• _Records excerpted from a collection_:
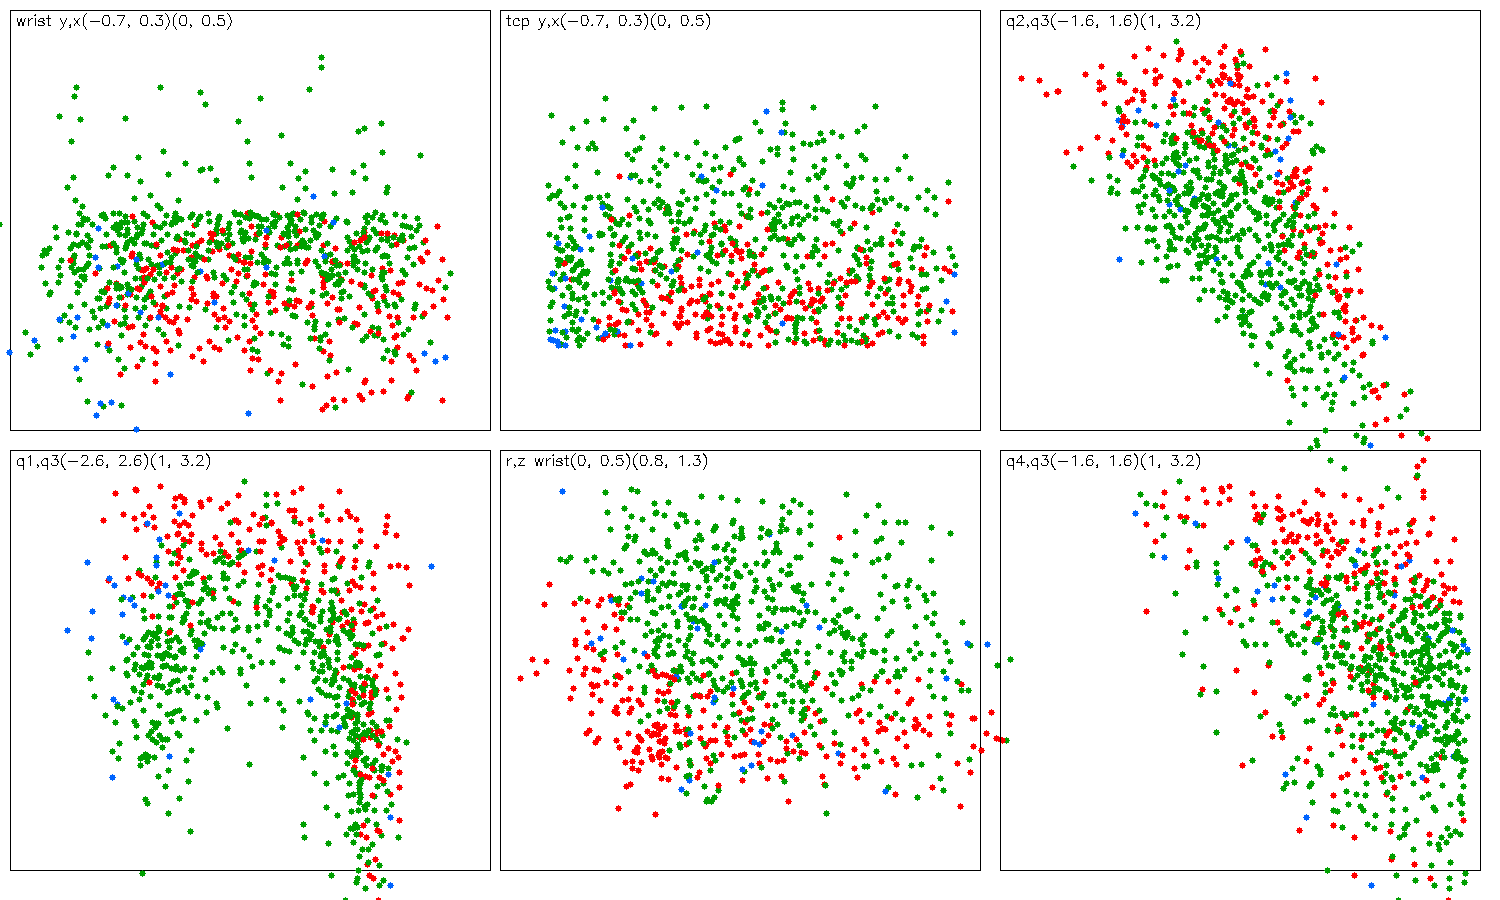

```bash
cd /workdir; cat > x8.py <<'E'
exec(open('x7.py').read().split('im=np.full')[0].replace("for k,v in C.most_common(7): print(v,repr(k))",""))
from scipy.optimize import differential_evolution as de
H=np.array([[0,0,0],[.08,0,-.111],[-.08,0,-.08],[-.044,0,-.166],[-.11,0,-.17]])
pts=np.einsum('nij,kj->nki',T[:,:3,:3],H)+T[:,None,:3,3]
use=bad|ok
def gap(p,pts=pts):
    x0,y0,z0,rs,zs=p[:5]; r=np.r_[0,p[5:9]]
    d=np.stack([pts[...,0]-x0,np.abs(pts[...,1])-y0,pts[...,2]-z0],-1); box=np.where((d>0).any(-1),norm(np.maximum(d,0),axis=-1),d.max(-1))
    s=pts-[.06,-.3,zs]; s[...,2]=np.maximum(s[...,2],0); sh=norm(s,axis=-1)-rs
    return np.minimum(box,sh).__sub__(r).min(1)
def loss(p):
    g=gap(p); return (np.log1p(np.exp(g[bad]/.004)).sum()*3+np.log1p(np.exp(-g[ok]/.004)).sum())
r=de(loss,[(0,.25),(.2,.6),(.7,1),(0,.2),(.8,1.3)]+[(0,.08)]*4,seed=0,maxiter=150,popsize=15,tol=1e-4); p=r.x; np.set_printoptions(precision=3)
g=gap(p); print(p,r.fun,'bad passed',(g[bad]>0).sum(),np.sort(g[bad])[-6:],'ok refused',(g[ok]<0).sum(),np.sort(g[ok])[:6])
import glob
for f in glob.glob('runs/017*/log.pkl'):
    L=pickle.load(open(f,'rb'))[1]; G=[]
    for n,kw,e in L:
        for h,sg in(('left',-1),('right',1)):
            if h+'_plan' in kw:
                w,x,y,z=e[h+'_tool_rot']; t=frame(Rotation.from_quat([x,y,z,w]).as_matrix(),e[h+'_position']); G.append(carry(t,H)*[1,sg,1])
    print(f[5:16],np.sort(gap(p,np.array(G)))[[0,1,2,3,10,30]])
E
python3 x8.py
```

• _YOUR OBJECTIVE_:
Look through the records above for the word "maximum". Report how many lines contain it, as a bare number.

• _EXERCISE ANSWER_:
2